Last year at the TSMC Open Innovation Platform, where the TSMC and Synopsys announced the results of a collaboration where two dies communicated with each other using high speed UCIe-based interface, IPs and GPIOs as well, general-purpose IO interfaces IPs as well, but a key objective is to showcase the power and importance of MTR IPs, or monitor, test and repair IPs. Like I explained earlier, for a large system, MTR is monitor, test and repair becomes very important and this project leverages TSMC’s CoWoS, or chip on wafer on substrate interposer technology. Another example is developing is this example where a multi-die system was developed and it exercised the full technology stack. This was a collaboration with Alchip. Alchip is one of the large e-cig vendors. They also provider of advanced technology of packaging technology solutions.

And in this project or exercise production proven 2.5D packaging technology was used from Alchip, along with the full PDA stack and silicon prototype being from Synopsys. And this this project exercise a whole technology stack from architecture. So floor exploration to multi physics thermal power analysis to using IP with 3D fabric technology rules analyzing the package choices I/O pumping, hybrid bonding analysis, guidelines for CPU or signal integrity, power integrity and so on.

The objective was to increase the RAM for easy adoption for our customers to to ease their shift to a chiplet’s multi-die. So where are we today with multi-die systems? The usage today is driven by a large measure by data centers. All of you are aware of that. But there is a shift towards chiplets in other segments as well. Other speakers talked about automotive.

The 2.5D chiplet based approaches trending in the automotive sector, and in the mobile sector, where form factor is important, 3D chiplet based designs are trending. There are other sectors where cost is important. For example, we see the user organic interposers UCIe was a seminal standard.

More work needs to be done. For example, expanding this protocol, this standard to stacking. Standard languages and standardization for capturing rules for testing test methodologies are important, among others, that so standardization remains an important area that we need some progress on.
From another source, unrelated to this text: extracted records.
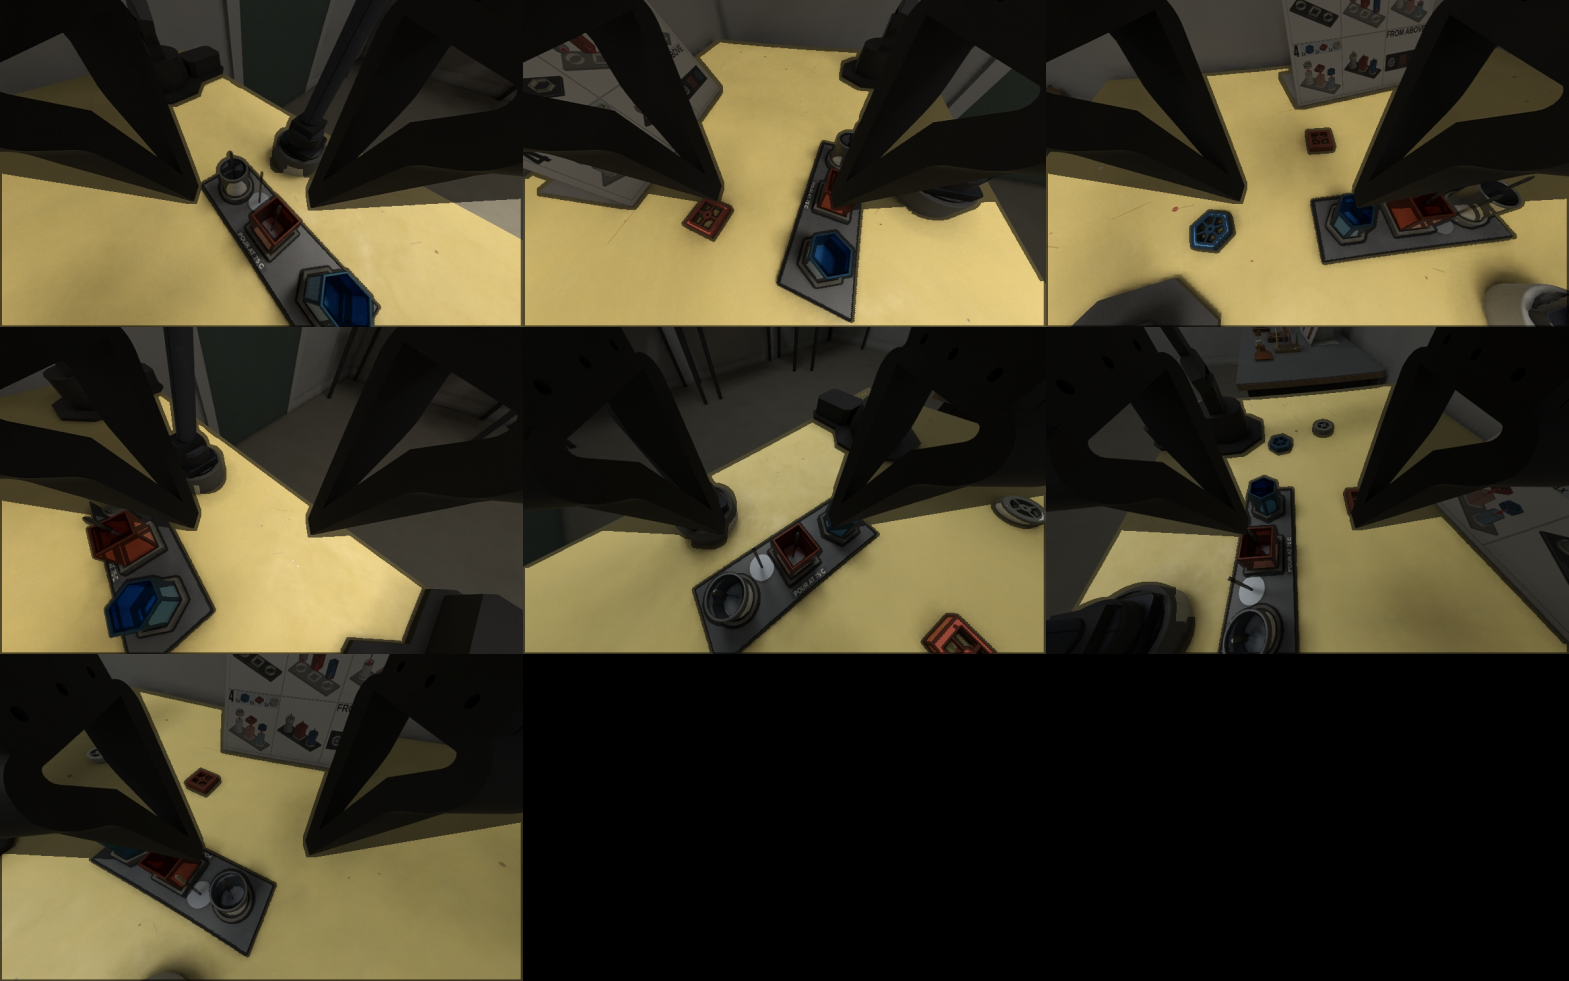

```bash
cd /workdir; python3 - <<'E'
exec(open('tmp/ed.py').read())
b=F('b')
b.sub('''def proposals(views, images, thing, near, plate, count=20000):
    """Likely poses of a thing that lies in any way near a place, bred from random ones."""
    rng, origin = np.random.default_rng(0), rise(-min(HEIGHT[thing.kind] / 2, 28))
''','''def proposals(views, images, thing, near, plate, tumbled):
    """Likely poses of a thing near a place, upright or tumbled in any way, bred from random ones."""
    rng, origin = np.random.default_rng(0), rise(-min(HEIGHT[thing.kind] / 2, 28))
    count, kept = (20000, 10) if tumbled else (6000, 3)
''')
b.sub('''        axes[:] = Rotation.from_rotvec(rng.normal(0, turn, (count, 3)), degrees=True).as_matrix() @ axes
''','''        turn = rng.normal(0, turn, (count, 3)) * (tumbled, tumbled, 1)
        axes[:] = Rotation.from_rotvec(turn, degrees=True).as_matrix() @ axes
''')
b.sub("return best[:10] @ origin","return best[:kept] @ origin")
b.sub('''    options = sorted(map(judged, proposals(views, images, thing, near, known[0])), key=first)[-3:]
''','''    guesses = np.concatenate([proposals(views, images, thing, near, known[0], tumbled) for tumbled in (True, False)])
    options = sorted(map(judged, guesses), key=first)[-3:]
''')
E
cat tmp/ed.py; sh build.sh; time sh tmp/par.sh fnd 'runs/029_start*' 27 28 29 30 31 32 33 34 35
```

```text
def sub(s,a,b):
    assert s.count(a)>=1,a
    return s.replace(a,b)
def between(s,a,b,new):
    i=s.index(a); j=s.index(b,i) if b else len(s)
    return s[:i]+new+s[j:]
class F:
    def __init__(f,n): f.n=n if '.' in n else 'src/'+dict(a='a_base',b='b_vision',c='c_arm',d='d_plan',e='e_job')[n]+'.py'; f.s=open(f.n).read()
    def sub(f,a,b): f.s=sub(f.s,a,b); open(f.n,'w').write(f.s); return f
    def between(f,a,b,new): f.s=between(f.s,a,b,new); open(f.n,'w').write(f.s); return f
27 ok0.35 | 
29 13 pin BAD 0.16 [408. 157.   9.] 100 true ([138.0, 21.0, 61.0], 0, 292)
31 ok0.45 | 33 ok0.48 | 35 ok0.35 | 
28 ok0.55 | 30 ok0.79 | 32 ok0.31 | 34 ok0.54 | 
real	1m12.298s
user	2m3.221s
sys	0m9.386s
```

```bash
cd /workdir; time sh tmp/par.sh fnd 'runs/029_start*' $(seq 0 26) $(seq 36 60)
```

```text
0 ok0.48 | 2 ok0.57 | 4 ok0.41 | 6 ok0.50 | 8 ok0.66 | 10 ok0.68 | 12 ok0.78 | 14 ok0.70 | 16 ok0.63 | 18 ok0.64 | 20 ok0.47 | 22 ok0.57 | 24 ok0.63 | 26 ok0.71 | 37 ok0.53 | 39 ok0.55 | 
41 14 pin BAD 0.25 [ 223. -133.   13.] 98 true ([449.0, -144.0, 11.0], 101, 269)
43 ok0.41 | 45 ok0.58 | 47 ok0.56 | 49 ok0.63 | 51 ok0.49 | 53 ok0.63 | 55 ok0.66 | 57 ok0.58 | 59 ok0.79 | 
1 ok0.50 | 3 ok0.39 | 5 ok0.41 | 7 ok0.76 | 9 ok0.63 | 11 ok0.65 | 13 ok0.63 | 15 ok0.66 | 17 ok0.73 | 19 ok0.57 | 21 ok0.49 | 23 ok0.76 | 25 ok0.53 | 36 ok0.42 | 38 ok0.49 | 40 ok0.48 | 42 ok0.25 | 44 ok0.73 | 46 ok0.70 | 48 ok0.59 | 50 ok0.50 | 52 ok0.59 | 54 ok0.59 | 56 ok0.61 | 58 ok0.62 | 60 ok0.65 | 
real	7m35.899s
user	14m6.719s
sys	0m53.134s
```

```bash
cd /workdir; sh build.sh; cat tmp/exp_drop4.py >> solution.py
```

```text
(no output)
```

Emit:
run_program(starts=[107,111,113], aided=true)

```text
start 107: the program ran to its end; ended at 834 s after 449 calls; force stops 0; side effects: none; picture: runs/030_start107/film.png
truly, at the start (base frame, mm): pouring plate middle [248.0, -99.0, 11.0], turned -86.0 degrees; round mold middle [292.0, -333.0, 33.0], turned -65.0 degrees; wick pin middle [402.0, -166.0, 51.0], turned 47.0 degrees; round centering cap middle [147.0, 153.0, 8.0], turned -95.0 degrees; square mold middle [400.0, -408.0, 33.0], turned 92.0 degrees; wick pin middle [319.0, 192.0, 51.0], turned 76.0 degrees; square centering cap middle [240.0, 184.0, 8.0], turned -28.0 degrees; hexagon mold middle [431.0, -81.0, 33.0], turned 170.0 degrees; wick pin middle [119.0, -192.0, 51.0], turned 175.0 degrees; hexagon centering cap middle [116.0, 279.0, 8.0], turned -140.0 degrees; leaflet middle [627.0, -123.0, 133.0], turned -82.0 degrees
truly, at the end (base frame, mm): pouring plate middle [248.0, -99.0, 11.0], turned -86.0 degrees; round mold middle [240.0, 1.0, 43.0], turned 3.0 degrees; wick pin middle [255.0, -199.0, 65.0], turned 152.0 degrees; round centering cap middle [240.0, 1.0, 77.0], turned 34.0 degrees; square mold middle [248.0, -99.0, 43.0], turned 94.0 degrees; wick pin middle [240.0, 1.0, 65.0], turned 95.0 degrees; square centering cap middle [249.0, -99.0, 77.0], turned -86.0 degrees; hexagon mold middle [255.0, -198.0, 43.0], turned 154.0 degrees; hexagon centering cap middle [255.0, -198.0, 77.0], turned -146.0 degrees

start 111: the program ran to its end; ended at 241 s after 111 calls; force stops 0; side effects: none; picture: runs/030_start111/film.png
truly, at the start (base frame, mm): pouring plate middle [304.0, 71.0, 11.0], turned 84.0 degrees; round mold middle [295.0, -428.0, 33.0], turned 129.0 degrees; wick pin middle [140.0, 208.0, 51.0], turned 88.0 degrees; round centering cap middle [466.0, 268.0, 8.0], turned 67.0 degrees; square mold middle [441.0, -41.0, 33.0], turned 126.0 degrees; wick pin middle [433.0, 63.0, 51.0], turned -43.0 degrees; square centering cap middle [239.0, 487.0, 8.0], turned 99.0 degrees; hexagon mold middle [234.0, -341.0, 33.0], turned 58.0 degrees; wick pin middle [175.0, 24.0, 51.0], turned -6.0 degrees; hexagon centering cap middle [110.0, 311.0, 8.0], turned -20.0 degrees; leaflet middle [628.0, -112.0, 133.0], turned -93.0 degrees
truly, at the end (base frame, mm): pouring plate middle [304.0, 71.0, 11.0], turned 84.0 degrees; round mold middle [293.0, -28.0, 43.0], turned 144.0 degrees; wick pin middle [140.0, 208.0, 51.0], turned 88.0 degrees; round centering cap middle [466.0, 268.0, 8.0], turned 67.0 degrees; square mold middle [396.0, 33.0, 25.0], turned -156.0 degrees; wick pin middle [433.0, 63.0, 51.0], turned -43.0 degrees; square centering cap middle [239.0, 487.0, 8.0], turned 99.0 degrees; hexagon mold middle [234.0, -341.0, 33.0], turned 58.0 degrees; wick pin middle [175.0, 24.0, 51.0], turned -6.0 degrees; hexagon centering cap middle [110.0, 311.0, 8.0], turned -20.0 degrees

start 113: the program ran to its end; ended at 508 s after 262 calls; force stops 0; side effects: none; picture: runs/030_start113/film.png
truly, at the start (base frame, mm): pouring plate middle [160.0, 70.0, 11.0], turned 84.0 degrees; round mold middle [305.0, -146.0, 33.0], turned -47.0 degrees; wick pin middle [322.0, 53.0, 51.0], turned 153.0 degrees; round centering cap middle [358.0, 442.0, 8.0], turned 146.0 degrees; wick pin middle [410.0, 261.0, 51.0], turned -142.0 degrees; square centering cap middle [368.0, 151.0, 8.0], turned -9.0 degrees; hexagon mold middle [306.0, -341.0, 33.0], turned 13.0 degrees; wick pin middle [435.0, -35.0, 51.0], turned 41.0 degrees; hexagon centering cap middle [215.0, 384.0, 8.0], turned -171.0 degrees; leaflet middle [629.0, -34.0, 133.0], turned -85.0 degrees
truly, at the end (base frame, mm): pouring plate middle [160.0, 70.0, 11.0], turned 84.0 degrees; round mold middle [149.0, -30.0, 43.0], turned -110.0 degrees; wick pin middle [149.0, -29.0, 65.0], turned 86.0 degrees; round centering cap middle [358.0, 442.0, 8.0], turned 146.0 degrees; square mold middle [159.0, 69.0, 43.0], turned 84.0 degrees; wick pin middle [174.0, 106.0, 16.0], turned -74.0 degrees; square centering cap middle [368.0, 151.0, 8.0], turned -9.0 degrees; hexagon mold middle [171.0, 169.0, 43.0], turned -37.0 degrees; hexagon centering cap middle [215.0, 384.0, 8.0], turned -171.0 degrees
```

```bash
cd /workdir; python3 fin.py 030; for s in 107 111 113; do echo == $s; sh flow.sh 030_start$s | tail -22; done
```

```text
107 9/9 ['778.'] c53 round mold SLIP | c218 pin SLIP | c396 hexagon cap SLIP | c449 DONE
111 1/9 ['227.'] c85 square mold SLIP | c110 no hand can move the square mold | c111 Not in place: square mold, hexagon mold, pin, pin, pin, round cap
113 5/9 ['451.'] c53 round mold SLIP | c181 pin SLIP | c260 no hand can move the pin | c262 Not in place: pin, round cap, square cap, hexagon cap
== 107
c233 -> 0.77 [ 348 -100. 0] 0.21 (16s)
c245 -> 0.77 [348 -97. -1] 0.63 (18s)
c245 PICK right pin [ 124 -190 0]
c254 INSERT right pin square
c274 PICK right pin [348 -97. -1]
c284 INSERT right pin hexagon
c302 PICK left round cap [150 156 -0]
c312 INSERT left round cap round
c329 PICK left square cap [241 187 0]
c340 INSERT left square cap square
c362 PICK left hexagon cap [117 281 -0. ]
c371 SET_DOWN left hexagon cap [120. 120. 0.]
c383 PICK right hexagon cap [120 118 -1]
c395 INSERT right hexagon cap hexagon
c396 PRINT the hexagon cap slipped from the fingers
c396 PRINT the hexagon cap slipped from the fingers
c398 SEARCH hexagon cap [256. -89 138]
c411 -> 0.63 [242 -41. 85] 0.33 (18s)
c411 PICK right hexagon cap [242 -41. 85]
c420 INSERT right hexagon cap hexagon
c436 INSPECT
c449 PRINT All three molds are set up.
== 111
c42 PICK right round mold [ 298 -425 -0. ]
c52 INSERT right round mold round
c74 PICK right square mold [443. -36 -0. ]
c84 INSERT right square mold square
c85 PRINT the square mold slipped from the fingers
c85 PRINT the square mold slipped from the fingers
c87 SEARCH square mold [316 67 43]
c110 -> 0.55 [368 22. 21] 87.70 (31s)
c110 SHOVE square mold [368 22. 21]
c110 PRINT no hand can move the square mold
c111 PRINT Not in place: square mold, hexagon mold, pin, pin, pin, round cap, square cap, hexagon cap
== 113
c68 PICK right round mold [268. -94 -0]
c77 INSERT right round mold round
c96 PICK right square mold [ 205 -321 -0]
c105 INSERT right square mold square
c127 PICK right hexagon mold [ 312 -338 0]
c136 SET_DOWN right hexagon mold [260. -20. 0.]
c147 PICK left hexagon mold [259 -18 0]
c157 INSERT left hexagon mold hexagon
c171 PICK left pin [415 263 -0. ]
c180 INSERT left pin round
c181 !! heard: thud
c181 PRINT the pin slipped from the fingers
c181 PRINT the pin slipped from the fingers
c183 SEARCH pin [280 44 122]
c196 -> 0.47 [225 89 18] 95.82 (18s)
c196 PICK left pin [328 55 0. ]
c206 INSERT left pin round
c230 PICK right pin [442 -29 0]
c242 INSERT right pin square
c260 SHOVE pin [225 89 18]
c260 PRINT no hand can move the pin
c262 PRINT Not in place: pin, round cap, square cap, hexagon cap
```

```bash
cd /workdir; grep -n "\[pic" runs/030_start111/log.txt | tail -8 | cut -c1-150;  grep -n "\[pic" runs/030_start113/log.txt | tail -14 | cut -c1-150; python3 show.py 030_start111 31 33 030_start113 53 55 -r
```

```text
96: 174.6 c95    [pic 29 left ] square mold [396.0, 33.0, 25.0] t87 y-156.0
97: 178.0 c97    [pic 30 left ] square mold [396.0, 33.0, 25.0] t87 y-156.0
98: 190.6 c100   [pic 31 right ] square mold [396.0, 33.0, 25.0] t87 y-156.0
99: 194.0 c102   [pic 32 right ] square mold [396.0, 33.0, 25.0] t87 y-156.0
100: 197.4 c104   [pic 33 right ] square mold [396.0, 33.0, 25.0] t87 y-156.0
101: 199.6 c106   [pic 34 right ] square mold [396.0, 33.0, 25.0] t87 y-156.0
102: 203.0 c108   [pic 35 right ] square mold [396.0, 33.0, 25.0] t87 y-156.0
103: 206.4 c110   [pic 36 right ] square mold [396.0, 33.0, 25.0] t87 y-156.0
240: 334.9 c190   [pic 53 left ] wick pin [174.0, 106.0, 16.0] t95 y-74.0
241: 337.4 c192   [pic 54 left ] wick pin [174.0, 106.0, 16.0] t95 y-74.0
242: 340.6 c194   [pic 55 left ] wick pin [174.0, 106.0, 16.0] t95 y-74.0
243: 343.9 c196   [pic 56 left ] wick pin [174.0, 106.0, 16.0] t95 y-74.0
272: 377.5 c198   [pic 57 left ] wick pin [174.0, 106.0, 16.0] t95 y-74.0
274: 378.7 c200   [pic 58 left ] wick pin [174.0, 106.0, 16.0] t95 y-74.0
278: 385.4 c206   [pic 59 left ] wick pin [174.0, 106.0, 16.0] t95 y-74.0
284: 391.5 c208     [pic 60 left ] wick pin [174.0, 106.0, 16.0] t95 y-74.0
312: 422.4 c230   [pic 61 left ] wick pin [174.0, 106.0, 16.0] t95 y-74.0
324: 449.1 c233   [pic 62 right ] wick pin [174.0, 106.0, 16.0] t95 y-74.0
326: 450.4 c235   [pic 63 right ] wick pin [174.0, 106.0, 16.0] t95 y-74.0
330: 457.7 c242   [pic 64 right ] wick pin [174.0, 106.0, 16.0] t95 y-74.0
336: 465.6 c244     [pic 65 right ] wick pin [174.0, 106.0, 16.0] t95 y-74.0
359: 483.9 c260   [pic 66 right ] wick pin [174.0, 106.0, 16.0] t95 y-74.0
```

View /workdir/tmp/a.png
Productivity, I talked about that there are lots of opportunities, including full automation in the 3D space, design space optimization, and in the 3D model, the multi-die system itself, a generalized solution for logic-on-logic stacking, as well as adoption of from end-to-end automation. Now, if you see if you take a note, or take a pause to see what we have today, there is a significant demand for large, complex designs. You hear about silicon everywhere, silicon to software.

Customer is building their own silicon for different solution. All of this is driving the growth of the semiconductor industry. So the demand is available. and if you look at the benefits of multi-die systems, they cater to this demand very well. Low cost, high yield, time to results, mix and match configurability, flexibility of the dies, modularity, etc. If you look at the enablers terms of end-to-end technology, stack in advanced packaging, ecosystem, AI, etc.

that is available today, of course, a lot more work, a lot of investment is needed. It it seems that now is a time where we will see a significant growth in the usage of the chiplets and multi-dies. And let me leave you with this note. That the more designs that use chiplets this in turn will have a positive feedback cycle which will induce more investment, more research, more advancements in this whole ecosystem of chiplets and multi-dies, which in turn will fuel more usage. And it seems to me that we are at this point today, this inflection point today. So the time is now.

Let's work together to make it happen.